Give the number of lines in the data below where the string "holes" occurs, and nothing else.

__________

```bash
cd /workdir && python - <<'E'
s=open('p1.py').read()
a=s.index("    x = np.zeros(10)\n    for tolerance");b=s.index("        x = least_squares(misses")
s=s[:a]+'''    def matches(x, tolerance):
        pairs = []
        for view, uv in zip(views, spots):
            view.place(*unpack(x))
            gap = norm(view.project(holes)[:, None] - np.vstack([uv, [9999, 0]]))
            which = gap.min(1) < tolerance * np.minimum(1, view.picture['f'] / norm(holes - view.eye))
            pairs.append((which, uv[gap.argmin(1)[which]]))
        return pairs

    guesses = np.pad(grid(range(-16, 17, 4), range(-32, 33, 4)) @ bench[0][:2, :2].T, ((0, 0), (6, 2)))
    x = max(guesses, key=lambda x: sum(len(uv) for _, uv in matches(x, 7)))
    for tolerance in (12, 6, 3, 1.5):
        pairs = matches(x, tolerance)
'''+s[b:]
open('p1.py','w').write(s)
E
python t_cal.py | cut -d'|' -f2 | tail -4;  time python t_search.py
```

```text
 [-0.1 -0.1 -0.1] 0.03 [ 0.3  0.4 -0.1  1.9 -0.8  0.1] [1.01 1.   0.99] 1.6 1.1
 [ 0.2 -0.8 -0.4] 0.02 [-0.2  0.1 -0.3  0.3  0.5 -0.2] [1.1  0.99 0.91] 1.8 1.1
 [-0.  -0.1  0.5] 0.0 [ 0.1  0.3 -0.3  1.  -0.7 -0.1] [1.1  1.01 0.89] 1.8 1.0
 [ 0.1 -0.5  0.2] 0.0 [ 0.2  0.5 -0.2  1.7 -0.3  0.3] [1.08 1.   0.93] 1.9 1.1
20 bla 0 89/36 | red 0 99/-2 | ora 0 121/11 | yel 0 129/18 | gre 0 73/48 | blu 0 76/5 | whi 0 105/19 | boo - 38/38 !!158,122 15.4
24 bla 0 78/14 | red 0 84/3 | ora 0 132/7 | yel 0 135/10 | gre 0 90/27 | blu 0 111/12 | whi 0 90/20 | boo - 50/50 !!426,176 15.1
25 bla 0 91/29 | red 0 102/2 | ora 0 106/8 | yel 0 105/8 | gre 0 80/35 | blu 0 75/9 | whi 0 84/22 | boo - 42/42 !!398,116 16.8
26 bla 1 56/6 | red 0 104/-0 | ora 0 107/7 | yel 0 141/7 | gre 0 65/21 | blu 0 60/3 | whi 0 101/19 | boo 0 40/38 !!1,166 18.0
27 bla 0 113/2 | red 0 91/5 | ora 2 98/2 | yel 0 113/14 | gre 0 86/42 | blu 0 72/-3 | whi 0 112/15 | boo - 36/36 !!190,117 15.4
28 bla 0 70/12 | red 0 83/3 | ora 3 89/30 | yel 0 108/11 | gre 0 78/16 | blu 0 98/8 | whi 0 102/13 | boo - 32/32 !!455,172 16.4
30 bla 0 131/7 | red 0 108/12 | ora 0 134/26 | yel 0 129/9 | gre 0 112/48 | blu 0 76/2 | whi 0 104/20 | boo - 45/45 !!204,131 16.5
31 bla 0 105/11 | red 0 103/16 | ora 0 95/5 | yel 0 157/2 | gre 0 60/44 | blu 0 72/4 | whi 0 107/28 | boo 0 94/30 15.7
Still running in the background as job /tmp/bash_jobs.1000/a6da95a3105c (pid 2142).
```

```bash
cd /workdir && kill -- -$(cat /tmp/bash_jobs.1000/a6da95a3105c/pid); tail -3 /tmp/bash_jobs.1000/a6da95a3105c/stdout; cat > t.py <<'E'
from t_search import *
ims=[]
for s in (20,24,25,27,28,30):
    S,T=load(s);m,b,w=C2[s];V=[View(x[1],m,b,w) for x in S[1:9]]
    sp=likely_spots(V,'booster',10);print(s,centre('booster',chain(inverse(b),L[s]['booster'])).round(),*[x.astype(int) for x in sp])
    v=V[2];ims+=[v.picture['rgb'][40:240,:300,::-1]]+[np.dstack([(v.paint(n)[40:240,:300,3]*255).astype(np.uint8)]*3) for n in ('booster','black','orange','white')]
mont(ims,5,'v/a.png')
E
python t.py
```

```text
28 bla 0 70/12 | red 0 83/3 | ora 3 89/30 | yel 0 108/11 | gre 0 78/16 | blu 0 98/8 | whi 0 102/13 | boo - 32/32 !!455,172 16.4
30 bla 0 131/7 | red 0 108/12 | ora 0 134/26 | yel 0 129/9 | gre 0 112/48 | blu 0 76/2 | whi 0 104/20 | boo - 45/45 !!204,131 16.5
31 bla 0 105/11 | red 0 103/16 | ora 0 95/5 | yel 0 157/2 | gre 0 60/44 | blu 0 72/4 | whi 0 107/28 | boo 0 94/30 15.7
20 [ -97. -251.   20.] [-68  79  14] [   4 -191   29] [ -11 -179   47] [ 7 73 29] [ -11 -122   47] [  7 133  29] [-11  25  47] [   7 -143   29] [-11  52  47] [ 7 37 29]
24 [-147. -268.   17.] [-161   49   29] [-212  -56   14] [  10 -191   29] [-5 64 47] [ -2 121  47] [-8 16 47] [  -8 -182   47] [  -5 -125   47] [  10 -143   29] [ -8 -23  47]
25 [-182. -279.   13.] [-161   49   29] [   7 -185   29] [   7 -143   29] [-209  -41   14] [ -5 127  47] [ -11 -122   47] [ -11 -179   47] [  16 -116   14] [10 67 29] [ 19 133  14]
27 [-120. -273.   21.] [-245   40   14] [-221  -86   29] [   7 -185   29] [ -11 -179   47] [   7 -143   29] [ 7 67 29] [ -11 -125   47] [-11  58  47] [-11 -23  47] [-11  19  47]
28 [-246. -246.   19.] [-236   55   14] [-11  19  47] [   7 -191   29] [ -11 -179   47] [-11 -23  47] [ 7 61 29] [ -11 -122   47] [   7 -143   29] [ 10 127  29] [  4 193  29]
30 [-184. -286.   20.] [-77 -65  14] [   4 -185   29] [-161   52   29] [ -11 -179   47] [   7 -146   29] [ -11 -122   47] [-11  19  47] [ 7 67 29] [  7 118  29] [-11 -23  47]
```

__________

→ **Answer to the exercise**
2